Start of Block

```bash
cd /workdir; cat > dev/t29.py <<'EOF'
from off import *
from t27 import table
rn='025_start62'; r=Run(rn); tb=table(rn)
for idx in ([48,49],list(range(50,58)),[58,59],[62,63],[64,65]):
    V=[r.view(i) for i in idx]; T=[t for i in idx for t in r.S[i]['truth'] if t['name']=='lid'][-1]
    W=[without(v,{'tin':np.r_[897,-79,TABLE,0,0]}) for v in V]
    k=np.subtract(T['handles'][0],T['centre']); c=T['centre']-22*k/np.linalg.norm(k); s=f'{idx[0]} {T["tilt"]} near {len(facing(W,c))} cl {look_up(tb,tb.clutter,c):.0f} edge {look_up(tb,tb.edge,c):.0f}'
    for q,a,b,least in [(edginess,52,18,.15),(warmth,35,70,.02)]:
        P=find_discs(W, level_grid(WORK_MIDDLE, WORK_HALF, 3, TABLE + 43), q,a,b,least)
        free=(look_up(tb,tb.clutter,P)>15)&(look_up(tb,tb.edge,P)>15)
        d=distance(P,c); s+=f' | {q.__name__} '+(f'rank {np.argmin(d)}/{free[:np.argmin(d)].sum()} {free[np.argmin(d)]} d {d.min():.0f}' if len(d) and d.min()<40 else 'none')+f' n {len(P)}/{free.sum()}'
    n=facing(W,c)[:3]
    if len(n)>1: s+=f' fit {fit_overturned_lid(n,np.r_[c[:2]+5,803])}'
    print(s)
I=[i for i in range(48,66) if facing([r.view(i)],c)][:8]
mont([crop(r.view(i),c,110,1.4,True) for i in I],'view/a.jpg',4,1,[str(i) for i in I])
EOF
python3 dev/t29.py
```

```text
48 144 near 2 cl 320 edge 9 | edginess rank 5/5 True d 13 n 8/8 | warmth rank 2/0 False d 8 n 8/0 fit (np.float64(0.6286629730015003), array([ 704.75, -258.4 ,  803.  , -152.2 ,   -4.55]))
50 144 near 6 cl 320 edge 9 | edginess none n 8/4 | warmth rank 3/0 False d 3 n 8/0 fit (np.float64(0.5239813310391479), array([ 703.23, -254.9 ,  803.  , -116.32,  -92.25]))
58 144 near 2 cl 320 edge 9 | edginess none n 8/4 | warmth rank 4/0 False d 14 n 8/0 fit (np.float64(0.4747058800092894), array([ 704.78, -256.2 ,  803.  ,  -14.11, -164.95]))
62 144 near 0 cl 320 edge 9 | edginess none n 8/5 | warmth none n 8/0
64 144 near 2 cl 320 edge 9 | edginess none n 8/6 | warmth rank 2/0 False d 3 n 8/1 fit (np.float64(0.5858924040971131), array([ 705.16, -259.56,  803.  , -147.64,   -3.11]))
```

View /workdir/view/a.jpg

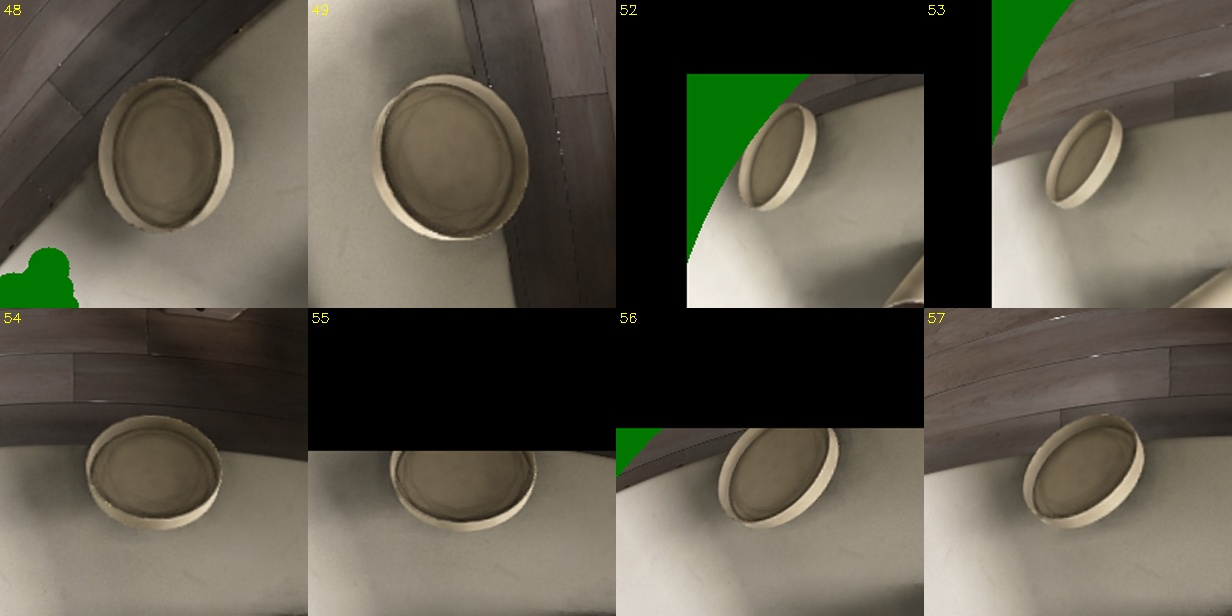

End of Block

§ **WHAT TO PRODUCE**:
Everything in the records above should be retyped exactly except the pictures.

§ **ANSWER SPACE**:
```bash
cd /workdir; cat > dev/t29.py <<'EOF'
from off import *
from t27 import table
rn='025_start62'; r=Run(rn); tb=table(rn)
for idx in ([48,49],list(range(50,58)),[58,59],[62,63],[64,65]):
    V=[r.view(i) for i in idx]; T=[t for i in idx for t in r.S[i]['truth'] if t['name']=='lid'][-1]
    W=[without(v,{'tin':np.r_[897,-79,TABLE,0,0]}) for v in V]
    k=np.subtract(T['handles'][0],T['centre']); c=T['centre']-22*k/np.linalg.norm(k); s=f'{idx[0]} {T["tilt"]} near {len(facing(W,c))} cl {look_up(tb,tb.clutter,c):.0f} edge {look_up(tb,tb.edge,c):.0f}'
    for q,a,b,least in [(edginess,52,18,.15),(warmth,35,70,.02)]:
        P=find_discs(W, level_grid(WORK_MIDDLE, WORK_HALF, 3, TABLE + 43), q,a,b,least)
        free=(look_up(tb,tb.clutter,P)>15)&(look_up(tb,tb.edge,P)>15)
        d=distance(P,c); s+=f' | {q.__name__} '+(f'rank {np.argmin(d)}/{free[:np.argmin(d)].sum()} {free[np.argmin(d)]} d {d.min():.0f}' if len(d) and d.min()<40 else 'none')+f' n {len(P)}/{free.sum()}'
    n=facing(W,c)[:3]
    if len(n)>1: s+=f' fit {fit_overturned_lid(n,np.r_[c[:2]+5,803])}'
    print(s)
I=[i for i in range(48,66) if facing([r.view(i)],c)][:8]
mont([crop(r.view(i),c,110,1.4,True) for i in I],'view/a.jpg',4,1,[str(i) for i in I])
EOF
python3 dev/t29.py
```

```text
48 144 near 2 cl 320 edge 9 | edginess rank 5/5 True d 13 n 8/8 | warmth rank 2/0 False d 8 n 8/0 fit (np.float64(0.6286629730015003), array([ 704.75, -258.4 ,  803.  , -152.2 ,   -4.55]))
50 144 near 6 cl 320 edge 9 | edginess none n 8/4 | warmth rank 3/0 False d 3 n 8/0 fit (np.float64(0.5239813310391479), array([ 703.23, -254.9 ,  803.  , -116.32,  -92.25]))
58 144 near 2 cl 320 edge 9 | edginess none n 8/4 | warmth rank 4/0 False d 14 n 8/0 fit (np.float64(0.4747058800092894), array([ 704.78, -256.2 ,  803.  ,  -14.11, -164.95]))
62 144 near 0 cl 320 edge 9 | edginess none n 8/5 | warmth none n 8/0
64 144 near 2 cl 320 edge 9 | edginess none n 8/6 | warmth rank 2/0 False d 3 n 8/1 fit (np.float64(0.5858924040971131), array([ 705.16, -259.56,  803.  , -147.64,   -3.11]))
```

View /workdir/view/a.jpg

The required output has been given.